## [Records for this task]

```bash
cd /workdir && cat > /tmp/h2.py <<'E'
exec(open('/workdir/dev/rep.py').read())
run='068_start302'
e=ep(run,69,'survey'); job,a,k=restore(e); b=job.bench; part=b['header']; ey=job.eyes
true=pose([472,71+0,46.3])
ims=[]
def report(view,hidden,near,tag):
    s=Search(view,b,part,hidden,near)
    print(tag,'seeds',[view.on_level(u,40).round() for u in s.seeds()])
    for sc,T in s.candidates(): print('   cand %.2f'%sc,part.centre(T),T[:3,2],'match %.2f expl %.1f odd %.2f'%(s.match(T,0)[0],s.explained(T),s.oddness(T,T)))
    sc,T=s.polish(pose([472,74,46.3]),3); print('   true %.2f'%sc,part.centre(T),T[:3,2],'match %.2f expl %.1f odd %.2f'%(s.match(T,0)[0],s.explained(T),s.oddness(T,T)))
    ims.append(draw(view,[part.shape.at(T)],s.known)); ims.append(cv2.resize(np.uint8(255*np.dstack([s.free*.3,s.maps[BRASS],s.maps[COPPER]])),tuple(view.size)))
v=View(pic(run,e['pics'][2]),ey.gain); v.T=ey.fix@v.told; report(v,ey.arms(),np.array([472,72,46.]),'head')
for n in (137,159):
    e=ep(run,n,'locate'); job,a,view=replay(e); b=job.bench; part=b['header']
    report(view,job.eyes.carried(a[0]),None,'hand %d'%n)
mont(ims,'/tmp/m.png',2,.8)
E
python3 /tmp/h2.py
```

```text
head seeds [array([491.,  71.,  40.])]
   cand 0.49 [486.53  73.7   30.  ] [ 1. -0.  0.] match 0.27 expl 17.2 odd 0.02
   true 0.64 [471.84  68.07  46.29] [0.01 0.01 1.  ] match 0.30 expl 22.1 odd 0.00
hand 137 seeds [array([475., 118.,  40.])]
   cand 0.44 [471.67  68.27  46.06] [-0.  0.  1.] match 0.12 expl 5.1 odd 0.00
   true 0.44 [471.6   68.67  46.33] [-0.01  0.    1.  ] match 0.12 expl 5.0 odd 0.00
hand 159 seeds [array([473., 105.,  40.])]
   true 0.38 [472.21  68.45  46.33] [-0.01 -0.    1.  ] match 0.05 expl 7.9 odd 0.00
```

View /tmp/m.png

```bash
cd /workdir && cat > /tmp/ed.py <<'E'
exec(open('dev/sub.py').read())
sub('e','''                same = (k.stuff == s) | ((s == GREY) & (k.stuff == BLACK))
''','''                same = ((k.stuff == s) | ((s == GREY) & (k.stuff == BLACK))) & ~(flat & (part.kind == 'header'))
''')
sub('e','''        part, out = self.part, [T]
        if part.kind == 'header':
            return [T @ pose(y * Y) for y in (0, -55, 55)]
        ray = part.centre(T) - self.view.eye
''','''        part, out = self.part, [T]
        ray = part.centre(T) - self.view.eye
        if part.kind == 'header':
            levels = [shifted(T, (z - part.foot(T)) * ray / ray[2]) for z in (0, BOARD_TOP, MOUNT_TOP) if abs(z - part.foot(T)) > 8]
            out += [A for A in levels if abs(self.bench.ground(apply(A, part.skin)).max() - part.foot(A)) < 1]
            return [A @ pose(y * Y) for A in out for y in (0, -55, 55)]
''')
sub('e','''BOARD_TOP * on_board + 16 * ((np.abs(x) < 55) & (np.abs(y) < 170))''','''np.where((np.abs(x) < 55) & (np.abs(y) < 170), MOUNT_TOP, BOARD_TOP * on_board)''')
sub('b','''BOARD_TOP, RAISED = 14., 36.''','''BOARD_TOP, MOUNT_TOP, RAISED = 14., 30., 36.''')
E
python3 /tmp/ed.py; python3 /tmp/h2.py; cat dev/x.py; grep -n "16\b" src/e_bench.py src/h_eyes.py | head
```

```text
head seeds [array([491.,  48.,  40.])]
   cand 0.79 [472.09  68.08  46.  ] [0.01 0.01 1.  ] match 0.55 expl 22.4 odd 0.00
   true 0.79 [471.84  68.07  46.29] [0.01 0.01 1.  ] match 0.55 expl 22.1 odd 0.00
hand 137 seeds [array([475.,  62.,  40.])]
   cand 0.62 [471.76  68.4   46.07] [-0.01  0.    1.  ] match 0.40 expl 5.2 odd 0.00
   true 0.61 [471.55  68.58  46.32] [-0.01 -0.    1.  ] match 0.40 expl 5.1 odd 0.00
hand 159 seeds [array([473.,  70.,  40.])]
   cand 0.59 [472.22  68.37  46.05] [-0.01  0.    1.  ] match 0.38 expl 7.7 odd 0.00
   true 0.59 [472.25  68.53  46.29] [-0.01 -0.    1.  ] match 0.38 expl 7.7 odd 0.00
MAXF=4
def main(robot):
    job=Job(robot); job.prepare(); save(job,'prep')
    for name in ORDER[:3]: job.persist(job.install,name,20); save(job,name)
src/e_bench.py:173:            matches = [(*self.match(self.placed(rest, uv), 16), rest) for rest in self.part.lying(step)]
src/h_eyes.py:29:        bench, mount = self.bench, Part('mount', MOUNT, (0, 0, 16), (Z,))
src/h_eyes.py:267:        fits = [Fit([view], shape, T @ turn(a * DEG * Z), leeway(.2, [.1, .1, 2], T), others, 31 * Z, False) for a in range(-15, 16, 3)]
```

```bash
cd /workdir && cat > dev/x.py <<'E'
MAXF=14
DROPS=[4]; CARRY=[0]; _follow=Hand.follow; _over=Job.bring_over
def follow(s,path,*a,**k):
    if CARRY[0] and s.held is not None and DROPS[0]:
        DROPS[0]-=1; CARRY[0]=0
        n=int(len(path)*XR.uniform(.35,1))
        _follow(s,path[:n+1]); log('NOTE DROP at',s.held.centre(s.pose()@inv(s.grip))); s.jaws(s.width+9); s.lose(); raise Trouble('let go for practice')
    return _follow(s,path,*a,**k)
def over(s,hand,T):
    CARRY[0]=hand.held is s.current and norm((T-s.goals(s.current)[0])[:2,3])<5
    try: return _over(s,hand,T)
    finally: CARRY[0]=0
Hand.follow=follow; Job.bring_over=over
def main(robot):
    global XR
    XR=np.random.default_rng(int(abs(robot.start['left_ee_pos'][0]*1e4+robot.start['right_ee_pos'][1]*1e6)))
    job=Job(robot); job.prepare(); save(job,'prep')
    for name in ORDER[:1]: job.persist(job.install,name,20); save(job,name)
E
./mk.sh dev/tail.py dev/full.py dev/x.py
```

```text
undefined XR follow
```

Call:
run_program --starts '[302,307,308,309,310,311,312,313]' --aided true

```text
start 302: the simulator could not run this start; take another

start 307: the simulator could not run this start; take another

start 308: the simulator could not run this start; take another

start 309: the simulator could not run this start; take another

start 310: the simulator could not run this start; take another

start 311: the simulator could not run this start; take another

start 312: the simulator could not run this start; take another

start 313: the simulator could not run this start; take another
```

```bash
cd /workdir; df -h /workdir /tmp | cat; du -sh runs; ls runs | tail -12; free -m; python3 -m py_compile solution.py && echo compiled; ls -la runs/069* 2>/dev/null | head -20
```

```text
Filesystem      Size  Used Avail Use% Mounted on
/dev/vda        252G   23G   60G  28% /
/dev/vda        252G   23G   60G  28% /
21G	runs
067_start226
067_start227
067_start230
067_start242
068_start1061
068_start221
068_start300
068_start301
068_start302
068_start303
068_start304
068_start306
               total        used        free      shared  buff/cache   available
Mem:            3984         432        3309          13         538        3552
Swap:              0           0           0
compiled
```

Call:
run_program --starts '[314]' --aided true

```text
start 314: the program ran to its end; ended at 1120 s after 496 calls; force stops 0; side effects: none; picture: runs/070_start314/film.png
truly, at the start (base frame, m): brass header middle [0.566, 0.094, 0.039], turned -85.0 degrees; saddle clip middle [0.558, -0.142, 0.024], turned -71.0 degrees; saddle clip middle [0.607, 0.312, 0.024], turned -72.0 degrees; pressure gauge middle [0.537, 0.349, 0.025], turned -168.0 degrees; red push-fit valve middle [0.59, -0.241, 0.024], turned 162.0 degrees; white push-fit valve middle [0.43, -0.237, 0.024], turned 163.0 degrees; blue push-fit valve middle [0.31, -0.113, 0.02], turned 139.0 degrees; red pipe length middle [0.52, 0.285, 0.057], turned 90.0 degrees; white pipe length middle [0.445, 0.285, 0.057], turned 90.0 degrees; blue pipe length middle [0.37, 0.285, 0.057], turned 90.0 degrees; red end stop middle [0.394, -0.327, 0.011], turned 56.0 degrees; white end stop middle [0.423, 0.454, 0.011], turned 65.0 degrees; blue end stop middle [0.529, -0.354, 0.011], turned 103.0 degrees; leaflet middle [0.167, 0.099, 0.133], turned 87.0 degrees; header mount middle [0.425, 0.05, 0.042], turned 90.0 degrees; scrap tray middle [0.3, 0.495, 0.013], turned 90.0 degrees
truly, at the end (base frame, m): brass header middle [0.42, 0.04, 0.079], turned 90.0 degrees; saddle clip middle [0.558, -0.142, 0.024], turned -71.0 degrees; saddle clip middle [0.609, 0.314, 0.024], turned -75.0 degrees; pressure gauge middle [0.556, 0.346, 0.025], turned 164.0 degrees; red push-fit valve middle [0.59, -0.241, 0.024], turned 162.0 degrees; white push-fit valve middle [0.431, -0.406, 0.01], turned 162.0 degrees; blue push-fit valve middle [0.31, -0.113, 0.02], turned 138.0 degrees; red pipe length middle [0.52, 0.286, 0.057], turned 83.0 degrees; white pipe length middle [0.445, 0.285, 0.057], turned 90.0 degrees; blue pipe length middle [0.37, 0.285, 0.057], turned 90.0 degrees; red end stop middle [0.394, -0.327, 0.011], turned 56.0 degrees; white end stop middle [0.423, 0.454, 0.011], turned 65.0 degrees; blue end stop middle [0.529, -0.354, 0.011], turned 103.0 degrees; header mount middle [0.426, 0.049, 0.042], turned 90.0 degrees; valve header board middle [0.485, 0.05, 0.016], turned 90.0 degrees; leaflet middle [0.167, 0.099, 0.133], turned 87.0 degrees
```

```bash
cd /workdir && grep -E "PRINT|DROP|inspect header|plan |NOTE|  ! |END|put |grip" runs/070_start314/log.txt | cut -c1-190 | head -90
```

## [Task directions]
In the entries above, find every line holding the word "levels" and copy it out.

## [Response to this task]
            levels = [shifted(T, (z - part.foot(T)) * ray / ray[2]) for z in (0, BOARD_TOP, MOUNT_TOP) if abs(z - part.foot(T)) > 8]
            out += [A for A in levels if abs(self.bench.ground(apply(A, part.skin)).max() - part.foot(A)) < 1]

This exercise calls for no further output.